PALLADIO (ANDREW).
Andrew Palladio, the celebrated architect, was born in 1518, at Vicenza, in Lombardy. He learnt the principles of his art from Trissino; after which he studied at Rome, and on his return to Lombardy constructed a number of noble edifices. He was employed in various parts of Italy, particularly at Venice, where he built the palace Foscari. His treatise on Architecture was printed at Venice in 1570, folio; and again at London in 1715, in 3 vols. folio. In 1730, Lord Burlington published some of this architect’s designs, in one volume folio. Palladio used to relate an anecdote of an artist who dedicated the different apartments in a gentleman’s house to several moral virtues, as Chastity, Temperance, and Honesty; so that each guest might be appointed to the room sacred to his favourite virtue. The rich and young widow would be lodged in “Chastity,” the alderman in “Temperance,” and the prime minister in “Honesty,” etc. Palladio died in the year 1580. A monument was erected to his memory at Vicenza, in 1845, the Count G. Velo having bequeathed 100,000 livres for that purpose. It is thus described in The Builder in 1846:—
“The statue of Palladio stands on a pedestal, two storeys in height, with a genius by his side in the act of crowning him. Seated on the first story of the pedestal, against the angles of the upper portion, which is less in size than the lower, are two allegorical figures, one representing Vicenza with a wreath in her left hand, and looking up with pride at the artist; the other Architecture, depicting the history of the art on a scroll, by a representation of a primitive hut, and the Pantheon. Between these two figures on the upper part of the pedestal, is sculptured in bas-relief the baths of Caracalla, to express that it was by the study of the antique monuments that Palladio formed himself.

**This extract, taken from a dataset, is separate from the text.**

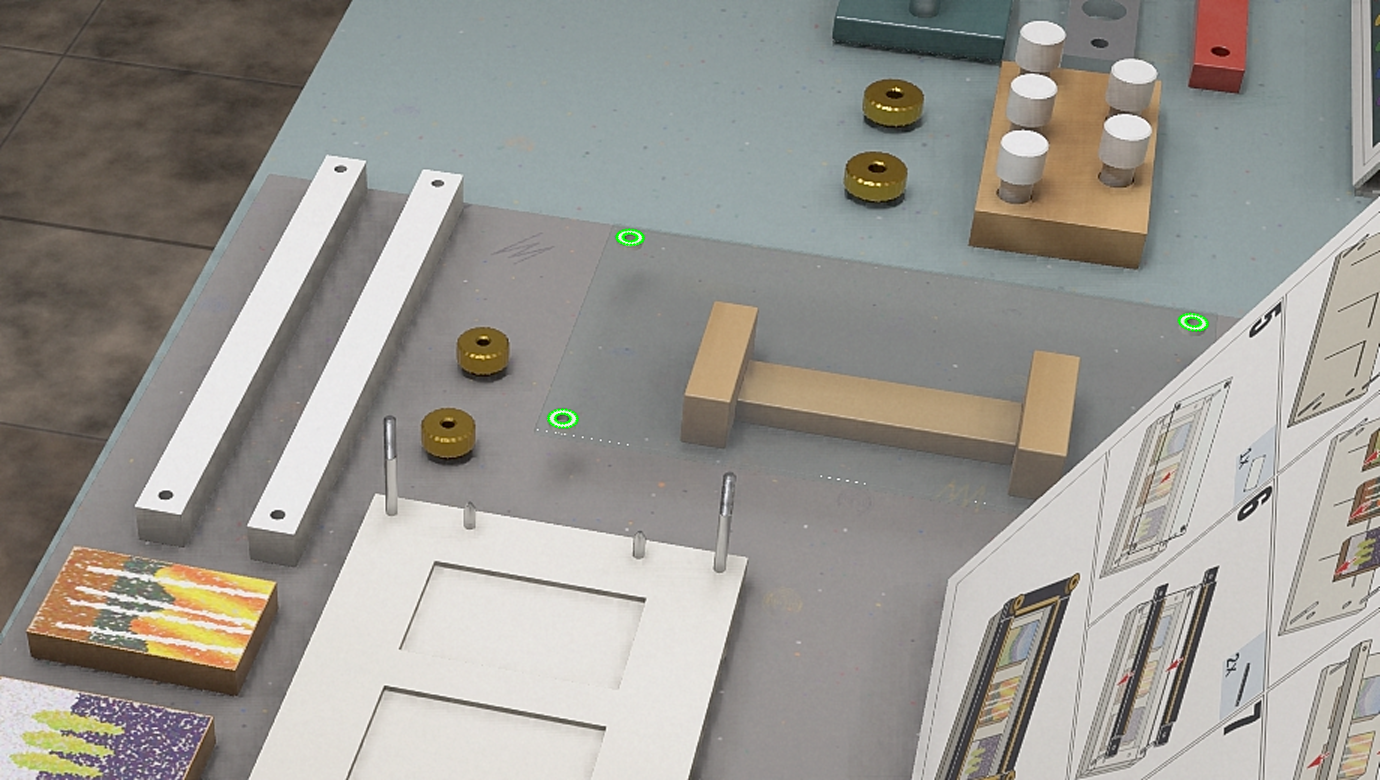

“At the foot of the whole is a sarcophagus, in imitation of that of Agrippa, containing the remains of the artist.
“The monument stands within an octagon chapel in the new public cemetery of the city, and is the work of M. Fabris, a sculptor of Vicenza. The material is Carrara marble.”
JACQUES CALLOT’S ETCHINGS.
“Etching is the writing by which the artist conveys his thoughts. With etching he can allow himself every liberty of touch and fantasy. Etching does not freeze his inspiration by its slow progress: it has all the qualities of a steed at full gallop. Callot, who was so varied, so original, so capricious, so fertile, and so ready, is the greatest master of the art of etching.
“The works of Callot consist of nearly sixteen hundred plates, including those of Israel. We must pass with the rapidity of a bird upon the wing almost all his small religious subjects. Callot, without fantasy, is not himself; it is plain that he grows tired with works where patience is required. The subjects in which he revels in all the luxury, in all the splendour, in all the originality, of his talent, are ‘The Temptation of Saint Anthony,’ ‘The Fair della Madonna Imprunetta,’ ‘The Tortures,’ ‘The Massacre of the Innocents,’ ‘The Misfortunes and Horrors of War,’ and tatterdemalions of every form and every kind, from the hectoring bully to the beggar enveloped in his rags.
“He etched with marvellous facility, having finished on more than one occasion a plate in a single day. His magic hand, and his imagination so rich and so quick, often accomplished a feat of this description in playing, as it were. It often happened,—as, for instance, in his ‘Livre des Caprices’ (Book of Caprices), and in his fantastic and grotesque works,—to let his hand follow its own course. While chatting with his friends, he would give utterance to some joke at the same time that he made a stroke, and was himself lost in wonder at having produced a figure. His graver, too, was so fertile in resources, that in all his numerous creations he never repeated himself. He was, however, an artist who treated his art seriously, and who studied incessantly, full of his task, and fond of the glimmer of the midnight lamp. He had the passion of creating tatterdemalions, bullies, and mountebanks, as other men have the passion of play. Whenever he sat up to work, he used to tell his friends that he was going to pass the night in the bosom of his family.”